Wenn Ihr Ziel darin besteht, schnell einen Markt zu erobern, teure Profile zu rekrutieren und in einem Sektor, in dem Geschwindigkeit zählt, sehr schnell voranzukommen, dann kann Fundraising zu einem strategischen Instrument werden.

In beiden Fällen besteht die Gefahr in einer Fehlausrichtung.

Die Kapitalbeschaffung bei dem Wunsch nach einer flexiblen Struktur kann zu anhaltenden Problemen führen. In einem Markt, in dem Geschwindigkeit entscheidend ist, kann ein Projekt, das auf Eigenfinanzierung setzt, zwangsläufig zu klein bleiben.

Ratschläge können den Instinkt nicht ersetzen.

Eine der wichtigsten Botschaften des Abends: Unternehmertum lernt man durch Übung.

Podcasts hören, Forenbeiträge lesen oder Konferenzen besuchen kann inspirierend sein. Aber es ersetzt nicht die Erfahrung vor Ort.

Unternehmerischer Instinkt entsteht durch Gespräche mit Kunden, Verkaufen, Personalbeschaffung, Fehler machen, Zeit verschwenden, Korrigieren und von Neuem beginnen.

Deshalb sollten wir auch bei absoluten Ratschlägen vorsichtig sein. Was für Superprof zutrifft, gilt nicht unbedingt auch für Emma. Eine Strategie, die 2013 funktioniert hat, ist nicht zwangsläufig auch 2026 noch effektiv. Eine Taktik, die in Frankreich funktioniert, kann in den USA scheitern.

Der Unternehmer sollte nicht nach einer allgemeingültigen Regel suchen. Er muss sein eigenes Urteilsvermögen entwickeln.

Eintrittsbarrieren entstehen im Laufe der Zeit

Ein weiterer interessanter Punkt: Am Anfang ist es oft unnötig, übermäßig über Markteintrittsbarrieren zu theoretisieren.

Zu Beginn verfügt man noch nicht über 39 Millionen Lehrkräfte, Millionen von Nutzerbewertungen, eine bekannte Marke oder eine internationale Datenbank. Diese Vorteile sind keine Voraussetzungen, sondern das Ergebnis jahrelanger Erfahrung.

Die eigentliche Eintrittsbarriere besteht oft darin, weiterzumachen, wenn andere aufgeben.

Erstelle eine erste Version. Finde einen ersten Kunden. Löse ein erstes Problem. Steige von Level 0 zu Level 1 auf.

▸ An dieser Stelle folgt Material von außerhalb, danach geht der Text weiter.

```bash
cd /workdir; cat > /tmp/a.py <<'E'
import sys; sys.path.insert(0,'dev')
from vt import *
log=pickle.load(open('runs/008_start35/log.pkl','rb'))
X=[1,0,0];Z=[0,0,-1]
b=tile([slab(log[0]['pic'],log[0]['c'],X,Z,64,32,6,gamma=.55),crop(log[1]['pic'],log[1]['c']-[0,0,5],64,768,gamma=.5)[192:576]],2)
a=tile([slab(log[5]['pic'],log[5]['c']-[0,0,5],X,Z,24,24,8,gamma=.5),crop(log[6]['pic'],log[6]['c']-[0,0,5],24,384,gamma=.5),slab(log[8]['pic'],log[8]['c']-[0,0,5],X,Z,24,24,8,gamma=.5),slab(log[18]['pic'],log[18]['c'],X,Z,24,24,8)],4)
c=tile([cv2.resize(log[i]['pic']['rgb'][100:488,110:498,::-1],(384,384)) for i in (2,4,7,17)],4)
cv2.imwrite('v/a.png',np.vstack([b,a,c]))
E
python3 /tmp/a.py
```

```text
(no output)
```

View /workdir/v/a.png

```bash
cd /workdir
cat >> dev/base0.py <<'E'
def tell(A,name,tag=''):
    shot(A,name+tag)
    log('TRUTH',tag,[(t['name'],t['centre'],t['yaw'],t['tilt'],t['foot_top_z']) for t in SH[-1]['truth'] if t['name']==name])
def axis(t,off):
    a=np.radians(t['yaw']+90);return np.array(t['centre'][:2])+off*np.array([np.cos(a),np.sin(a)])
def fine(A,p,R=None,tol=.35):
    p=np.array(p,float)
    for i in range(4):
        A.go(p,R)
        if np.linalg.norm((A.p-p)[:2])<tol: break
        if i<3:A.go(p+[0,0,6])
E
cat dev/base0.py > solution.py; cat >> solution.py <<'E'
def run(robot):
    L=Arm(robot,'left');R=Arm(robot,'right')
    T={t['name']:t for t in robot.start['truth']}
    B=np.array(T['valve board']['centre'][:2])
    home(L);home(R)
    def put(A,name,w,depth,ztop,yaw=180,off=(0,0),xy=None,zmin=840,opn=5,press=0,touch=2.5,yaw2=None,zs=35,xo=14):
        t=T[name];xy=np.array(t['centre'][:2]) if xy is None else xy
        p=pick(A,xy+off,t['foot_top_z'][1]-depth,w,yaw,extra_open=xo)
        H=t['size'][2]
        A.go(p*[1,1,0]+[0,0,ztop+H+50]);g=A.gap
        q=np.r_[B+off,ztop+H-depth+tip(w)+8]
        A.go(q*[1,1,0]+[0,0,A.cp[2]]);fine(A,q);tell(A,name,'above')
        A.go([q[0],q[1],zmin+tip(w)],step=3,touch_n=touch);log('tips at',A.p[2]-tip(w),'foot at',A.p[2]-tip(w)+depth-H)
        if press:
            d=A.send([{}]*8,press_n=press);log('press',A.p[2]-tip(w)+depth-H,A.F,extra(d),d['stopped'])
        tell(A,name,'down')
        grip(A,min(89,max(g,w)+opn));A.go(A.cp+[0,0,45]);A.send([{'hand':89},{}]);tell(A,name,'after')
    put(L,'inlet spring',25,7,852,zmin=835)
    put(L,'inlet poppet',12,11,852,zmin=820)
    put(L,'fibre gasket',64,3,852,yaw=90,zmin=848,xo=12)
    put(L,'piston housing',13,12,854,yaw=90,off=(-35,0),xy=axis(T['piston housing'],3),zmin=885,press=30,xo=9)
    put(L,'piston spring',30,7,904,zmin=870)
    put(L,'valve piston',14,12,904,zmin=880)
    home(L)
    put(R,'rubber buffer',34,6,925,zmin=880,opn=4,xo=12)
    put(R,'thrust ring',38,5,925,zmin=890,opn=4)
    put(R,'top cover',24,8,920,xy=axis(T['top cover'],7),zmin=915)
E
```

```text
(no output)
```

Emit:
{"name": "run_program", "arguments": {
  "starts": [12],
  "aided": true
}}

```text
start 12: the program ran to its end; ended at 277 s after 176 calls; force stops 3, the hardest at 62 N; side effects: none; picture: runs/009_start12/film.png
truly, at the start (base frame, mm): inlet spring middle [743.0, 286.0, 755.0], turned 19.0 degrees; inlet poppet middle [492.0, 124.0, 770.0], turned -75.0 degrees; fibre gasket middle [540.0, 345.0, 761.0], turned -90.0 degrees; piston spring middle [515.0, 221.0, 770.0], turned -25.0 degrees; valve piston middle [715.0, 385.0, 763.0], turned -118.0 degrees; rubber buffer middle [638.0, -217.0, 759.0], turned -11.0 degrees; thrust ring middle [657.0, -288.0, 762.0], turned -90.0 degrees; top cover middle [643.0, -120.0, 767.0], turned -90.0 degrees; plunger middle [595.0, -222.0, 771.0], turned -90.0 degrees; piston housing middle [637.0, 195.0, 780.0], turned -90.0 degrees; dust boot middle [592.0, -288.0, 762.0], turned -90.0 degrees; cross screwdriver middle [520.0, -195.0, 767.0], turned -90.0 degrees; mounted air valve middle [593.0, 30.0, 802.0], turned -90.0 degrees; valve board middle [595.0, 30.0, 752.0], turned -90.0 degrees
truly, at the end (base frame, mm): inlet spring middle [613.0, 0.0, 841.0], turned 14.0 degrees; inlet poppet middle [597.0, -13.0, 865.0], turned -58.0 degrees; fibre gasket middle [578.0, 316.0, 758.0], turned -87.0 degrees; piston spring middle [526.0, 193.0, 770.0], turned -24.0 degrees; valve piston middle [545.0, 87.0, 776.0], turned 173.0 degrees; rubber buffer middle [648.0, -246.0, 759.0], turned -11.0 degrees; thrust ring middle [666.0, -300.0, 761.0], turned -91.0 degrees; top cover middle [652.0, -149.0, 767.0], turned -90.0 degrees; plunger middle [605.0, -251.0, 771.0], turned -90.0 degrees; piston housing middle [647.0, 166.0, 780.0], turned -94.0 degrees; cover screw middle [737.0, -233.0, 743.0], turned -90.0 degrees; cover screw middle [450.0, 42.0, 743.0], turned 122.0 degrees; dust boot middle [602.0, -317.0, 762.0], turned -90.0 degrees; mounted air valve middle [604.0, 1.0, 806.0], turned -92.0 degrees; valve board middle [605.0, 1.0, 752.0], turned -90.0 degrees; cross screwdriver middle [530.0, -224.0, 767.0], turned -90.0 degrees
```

Es ist weniger spektakulär als eine ambitionierte Pitch-Deck-Präsentation, aber hier beginnt der eigentliche Aufbau.

Abschluss

Fundraising und Bootstrapping sind keine zwei gegensätzlichen Lager.

Das sind zwei verschiedene Werkzeuge.

Die Mittelbeschaffung verschafft Zeit, Tempo und sichtbaren Ehrgeiz. Mit Eigeninitiative erwirbt man Freiheit, Geduld und Meisterschaft.

Die eigentliche Frage ist daher nicht, welches Modell überlegen ist.

Die eigentliche Frage ist, welches System es Ihnen ermöglicht, das richtige Unternehmen zur richtigen Zeit mit dem richtigen Maß an Ausrichtung aufzubauen.